Alex clenched his eyes against angry tears. "I'm not going home!"

"Alex Hollow! You stay, Little Shadows eat you, ghosts steal baby's dreams! All bad! Listen. Walk under decorated trees. Bad things don't like them. Go under these trees, follow blue lights. Go home, now! Little Shadows come!"

"How many dangerous things are there in this place anyway?"

Mountain Bell laughed grimly. "Many, many. Now go—"

"Wait. Will you please, please tell Raksa that I need her help?"

She smiled. "I will tell. Will you please, please go home?"

Alex kicked the soil and made a noise that sounded almost like "yes."

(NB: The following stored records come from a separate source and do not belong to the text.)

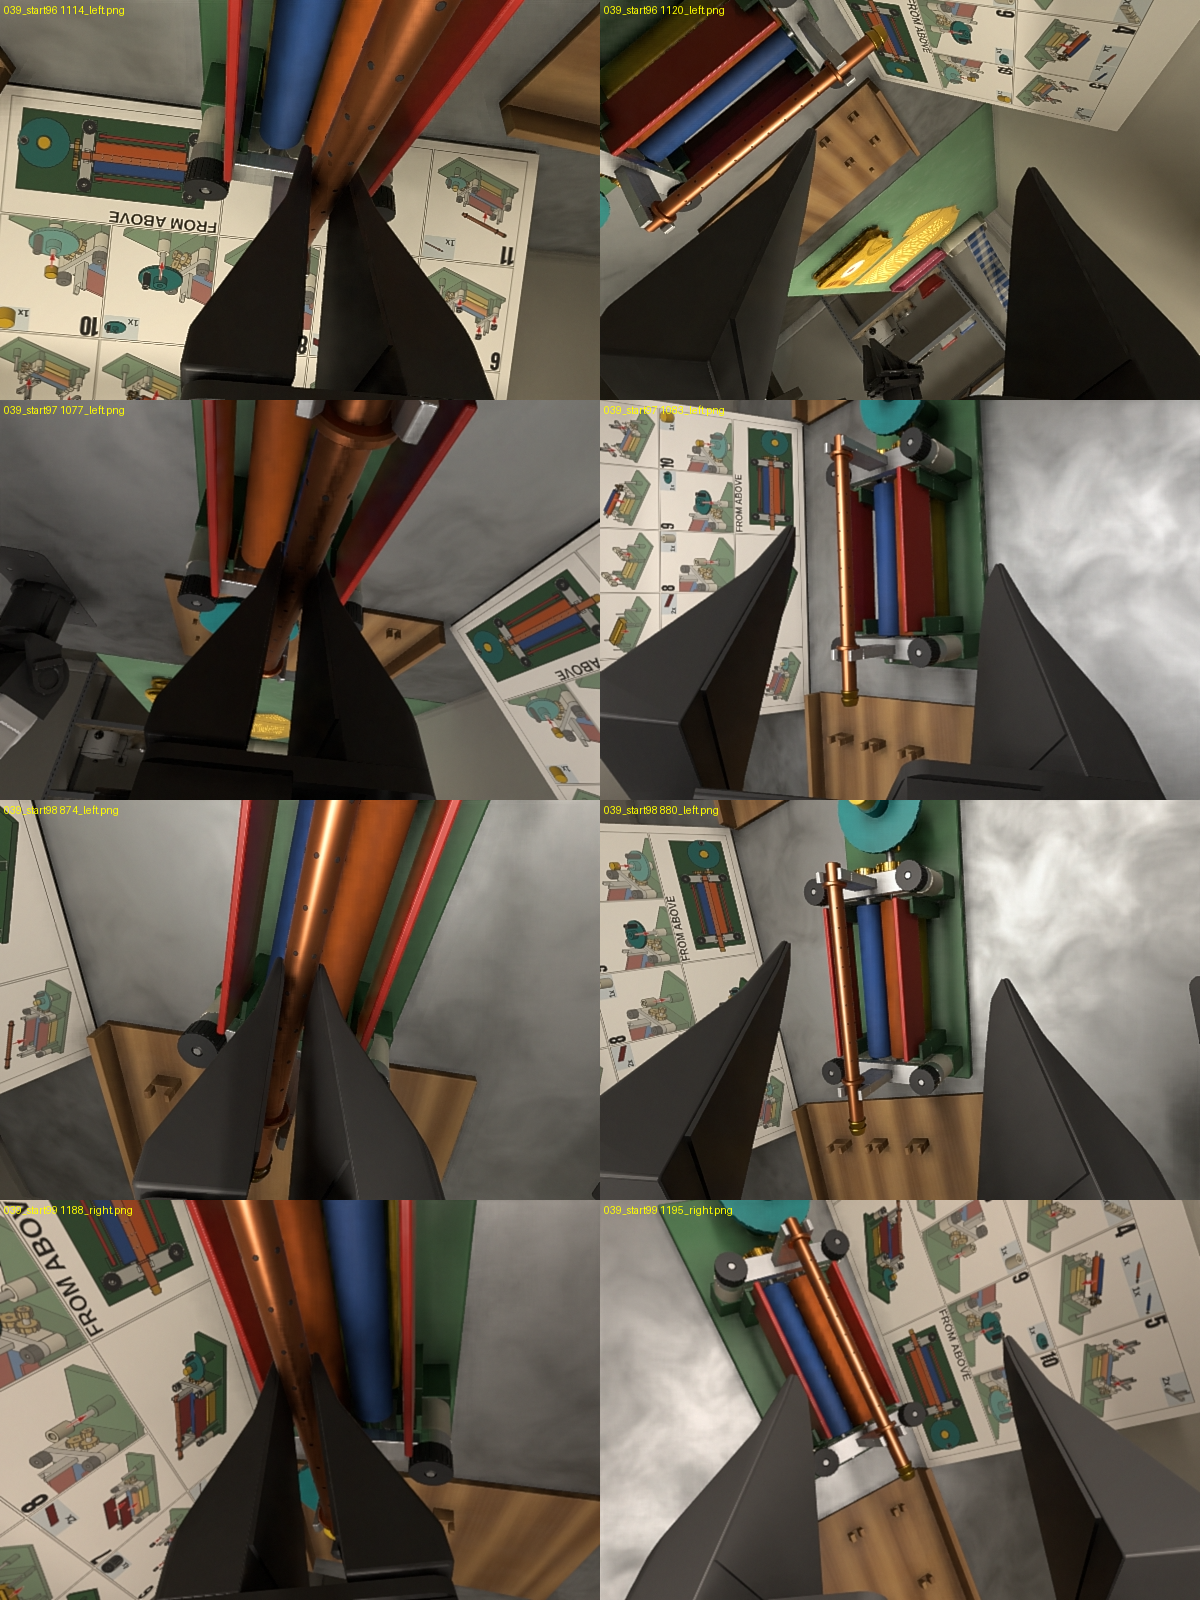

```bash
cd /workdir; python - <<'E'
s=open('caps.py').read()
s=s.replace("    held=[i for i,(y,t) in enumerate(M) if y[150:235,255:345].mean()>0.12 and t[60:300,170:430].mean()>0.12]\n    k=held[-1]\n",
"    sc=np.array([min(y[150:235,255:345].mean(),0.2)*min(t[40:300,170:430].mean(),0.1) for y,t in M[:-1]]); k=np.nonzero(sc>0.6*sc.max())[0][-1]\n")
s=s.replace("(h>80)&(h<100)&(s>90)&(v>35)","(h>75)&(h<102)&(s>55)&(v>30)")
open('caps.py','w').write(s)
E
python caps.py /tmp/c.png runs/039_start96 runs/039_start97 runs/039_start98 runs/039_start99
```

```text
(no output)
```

Mountain Bell looked stern. "You go! Listen: do not follow red! Raksa made red to show the Monster's lair. Dangerous. You follow blue!"

Alex's stomach jumped pleasantly.

 

Monster's lair?

She pointed to his right. Following her gesture, he saw a tiny light, cobalt blue.

"Go now!" When Alex didn’t move, she frowned deeply. "Now! I watch!"

"Okay, okay!" said Alex, and started off. As he approached the blue light, it faded; another appeared several yards off. He looked over his shoulder; Mountain Bell stood there under the glistening trees, her green eyes gleaming from beneath her hood.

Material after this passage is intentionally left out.